Member of the National Assembly
- In office 18 June 1998 – 5 May 2014

Personal details
- Born: 30 December 1950 Fadd, Tolna County, Hungary
- Died: 4 December 2020 (aged 69)
- Party: Fidesz
- Profession: engineer, politician

= Ferenc Tóth (politician) =

Hungarian politician (1950–2020)

Ferenc Tóth (/hu/; 30 December 1950 – 4 December 2020) was a Hungarian engineer and politician.

He was a member of the National Assembly (MP) for Paks (Tolna County Constituency II) between 1998 and 2014.

==Early life and career==
Ferenc Tóth was born in Fadd, Hungary, on 30 December 1950, and graduated from Földvári Mihály General Secondary School in Tolna in 1969. He graduated as a maintenance engineer from the College Faculty of the Technical University for Heavy Industry of Dunaújváros in 1974. Tóth qualified as a secondary school teacher in Dunaújváros in 1976 and conducted academic studies as a specialist economist at the University of Pécs until 1993.

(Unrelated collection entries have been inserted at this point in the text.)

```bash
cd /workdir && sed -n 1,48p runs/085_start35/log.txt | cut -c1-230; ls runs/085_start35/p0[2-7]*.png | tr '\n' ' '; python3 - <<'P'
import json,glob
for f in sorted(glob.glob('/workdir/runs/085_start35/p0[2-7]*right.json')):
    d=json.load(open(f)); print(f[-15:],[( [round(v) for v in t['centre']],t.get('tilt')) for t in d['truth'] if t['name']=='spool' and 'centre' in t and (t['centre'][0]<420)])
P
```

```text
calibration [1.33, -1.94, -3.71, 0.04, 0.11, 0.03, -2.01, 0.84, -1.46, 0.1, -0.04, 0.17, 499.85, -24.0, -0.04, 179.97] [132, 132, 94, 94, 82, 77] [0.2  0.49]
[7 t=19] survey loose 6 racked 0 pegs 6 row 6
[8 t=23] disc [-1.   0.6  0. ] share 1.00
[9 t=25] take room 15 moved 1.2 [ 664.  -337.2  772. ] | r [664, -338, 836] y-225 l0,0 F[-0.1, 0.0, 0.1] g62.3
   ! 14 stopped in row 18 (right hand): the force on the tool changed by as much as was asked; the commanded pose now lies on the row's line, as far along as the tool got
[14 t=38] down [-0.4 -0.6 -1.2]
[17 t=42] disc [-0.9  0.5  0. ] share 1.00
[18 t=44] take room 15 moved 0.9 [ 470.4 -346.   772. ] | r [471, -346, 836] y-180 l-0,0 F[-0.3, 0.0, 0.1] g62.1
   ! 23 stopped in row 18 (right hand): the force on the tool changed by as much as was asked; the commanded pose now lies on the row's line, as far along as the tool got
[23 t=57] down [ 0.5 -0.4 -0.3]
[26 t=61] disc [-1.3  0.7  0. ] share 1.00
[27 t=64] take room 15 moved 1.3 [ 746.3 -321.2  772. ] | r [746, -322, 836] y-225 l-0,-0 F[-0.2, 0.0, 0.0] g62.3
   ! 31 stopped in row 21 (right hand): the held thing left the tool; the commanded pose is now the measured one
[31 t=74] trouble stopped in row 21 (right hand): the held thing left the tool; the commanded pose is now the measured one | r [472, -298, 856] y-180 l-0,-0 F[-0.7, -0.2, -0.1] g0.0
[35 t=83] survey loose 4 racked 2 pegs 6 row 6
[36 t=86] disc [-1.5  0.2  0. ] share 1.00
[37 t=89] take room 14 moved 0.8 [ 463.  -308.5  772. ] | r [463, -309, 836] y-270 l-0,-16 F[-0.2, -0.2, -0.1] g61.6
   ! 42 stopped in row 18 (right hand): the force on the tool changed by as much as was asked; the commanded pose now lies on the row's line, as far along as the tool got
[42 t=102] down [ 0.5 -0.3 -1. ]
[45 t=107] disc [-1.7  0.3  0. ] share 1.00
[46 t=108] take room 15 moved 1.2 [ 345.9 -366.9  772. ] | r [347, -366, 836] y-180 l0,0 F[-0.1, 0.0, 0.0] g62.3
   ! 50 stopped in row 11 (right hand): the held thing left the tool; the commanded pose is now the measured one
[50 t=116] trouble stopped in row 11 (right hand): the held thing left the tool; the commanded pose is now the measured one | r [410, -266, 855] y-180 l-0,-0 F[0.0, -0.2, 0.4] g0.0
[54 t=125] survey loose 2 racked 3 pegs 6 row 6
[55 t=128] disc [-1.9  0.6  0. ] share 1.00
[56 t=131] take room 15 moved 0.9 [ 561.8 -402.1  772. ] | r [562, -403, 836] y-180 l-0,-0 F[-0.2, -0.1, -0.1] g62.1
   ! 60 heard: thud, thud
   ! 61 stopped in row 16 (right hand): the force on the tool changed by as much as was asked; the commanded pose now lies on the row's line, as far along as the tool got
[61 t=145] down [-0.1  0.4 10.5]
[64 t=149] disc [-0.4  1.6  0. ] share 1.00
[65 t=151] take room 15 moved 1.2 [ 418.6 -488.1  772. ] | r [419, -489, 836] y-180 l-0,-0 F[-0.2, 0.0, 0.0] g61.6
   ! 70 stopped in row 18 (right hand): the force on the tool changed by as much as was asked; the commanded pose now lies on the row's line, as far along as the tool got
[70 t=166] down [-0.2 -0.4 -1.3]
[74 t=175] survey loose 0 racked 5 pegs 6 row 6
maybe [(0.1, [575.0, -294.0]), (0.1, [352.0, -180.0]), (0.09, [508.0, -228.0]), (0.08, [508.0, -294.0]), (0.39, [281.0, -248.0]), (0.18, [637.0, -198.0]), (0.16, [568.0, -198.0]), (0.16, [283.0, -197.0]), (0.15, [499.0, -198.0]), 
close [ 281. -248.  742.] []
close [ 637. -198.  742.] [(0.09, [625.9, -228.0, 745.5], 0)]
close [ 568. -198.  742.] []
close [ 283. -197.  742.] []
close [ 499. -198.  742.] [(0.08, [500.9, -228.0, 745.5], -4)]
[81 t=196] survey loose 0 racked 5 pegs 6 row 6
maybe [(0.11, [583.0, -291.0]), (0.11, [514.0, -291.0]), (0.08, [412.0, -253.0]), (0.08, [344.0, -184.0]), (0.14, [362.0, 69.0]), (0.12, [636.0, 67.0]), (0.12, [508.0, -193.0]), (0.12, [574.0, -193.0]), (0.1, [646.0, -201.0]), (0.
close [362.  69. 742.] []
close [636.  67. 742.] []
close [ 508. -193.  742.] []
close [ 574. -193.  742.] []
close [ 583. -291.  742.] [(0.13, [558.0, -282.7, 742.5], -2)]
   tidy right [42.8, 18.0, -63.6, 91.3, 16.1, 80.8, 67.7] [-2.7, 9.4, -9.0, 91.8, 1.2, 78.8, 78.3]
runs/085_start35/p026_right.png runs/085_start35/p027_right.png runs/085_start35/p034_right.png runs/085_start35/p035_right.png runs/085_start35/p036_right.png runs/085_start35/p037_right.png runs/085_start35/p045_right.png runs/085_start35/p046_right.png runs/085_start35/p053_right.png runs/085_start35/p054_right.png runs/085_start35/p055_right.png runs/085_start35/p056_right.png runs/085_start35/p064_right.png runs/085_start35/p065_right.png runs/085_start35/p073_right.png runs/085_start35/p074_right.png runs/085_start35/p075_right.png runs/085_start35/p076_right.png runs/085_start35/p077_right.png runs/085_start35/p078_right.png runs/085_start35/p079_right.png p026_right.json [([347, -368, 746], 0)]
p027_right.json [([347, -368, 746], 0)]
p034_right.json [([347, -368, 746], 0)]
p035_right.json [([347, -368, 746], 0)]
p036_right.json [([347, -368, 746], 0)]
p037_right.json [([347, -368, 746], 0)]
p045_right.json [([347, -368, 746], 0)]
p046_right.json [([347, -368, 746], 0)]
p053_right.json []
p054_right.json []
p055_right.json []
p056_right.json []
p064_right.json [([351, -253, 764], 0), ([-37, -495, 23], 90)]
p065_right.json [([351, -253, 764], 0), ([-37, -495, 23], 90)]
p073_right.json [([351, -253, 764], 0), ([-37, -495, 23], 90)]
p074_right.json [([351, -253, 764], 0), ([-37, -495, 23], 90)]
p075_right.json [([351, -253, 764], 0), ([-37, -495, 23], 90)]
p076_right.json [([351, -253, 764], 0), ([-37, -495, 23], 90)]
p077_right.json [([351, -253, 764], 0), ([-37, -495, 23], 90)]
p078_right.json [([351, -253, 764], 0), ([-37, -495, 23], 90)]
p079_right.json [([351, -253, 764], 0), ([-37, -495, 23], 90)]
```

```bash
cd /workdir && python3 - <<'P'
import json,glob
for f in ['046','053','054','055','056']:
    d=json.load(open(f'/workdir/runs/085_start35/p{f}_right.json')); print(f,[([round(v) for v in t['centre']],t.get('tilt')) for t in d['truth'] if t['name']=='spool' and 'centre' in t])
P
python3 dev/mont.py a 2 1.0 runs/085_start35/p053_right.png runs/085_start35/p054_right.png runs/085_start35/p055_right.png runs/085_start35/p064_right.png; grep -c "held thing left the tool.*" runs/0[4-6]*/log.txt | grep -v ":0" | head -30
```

Tóth worked as a maintenance engineer for the Lenin Agricultural Co-operative in Fadd from 1974, then from 1981 as a teacher in the children's home in Fadd. He was a physicist of the radiation protection department of the Tolna County Public Health and Sanitation Station from 1988 to 1990. Tóth was an individual entrepreneur from 1994 to 1995, and became director of sales of Mészkő és Dolomit Rt. (Limestone & Dolomite Co. Ltd.) in 1996. He was acting managing director of the Tolna County Enterprise Promotion Fund from February 1999. Tóth pursued handball competitively for several years and was a member of the Hungarian Olympic Committee (MOB) from 1998 to 2001.

==Political career==
Tóth ran as an independent candidate in the 1990 local elections and was elected mayor of his birthplace, serving for four years. He secured a seat in Parliament in the 1998 parliamentary election running as a non-party candidate supported by Fidesz, representing Paks (Constituency II, Tolna County). He was elected a local representative of Fadd again in the 1998 local elections running as an independent candidate.

In the national election on 21 April 2002, Tóth retained his seat in Parliament running as an individual candidate. From the middle of May 2002, he continued his work as a member of the Education and Science Committee. In the local elections held in 2002, Tóth was elected a local representative. He was elected president of the local branch of Fidesz in 2003. In the parliamentary election held in 2006 and 2010, he was elected MP for Paks again. He became a member of the Committee on Education and Science on 30 May 2006 and was appointed Director of Government Office of Tolna County on 1 January 2011. He served in this capacity until 30 June 2014, when he was replaced by Kálmán Horváth.

==Personal life and death==
Ferenc Tóth was married to Erzsébet Deák, a high school teacher with a degree in chemistry and physics. They had two children, Ferenc who is a veterinarian and András, who is a humanist. Ferenc Tóth Sr. was awarded the officer's cross of the Hungarian Order of Merit in 2019. In retirement he intended to read Russian classic literature and continue his hobbies in sport and music.

He died from COVID-19 on 4 December 2020, during the COVID-19 pandemic in Hungary, twenty six days short from his 70th birthday.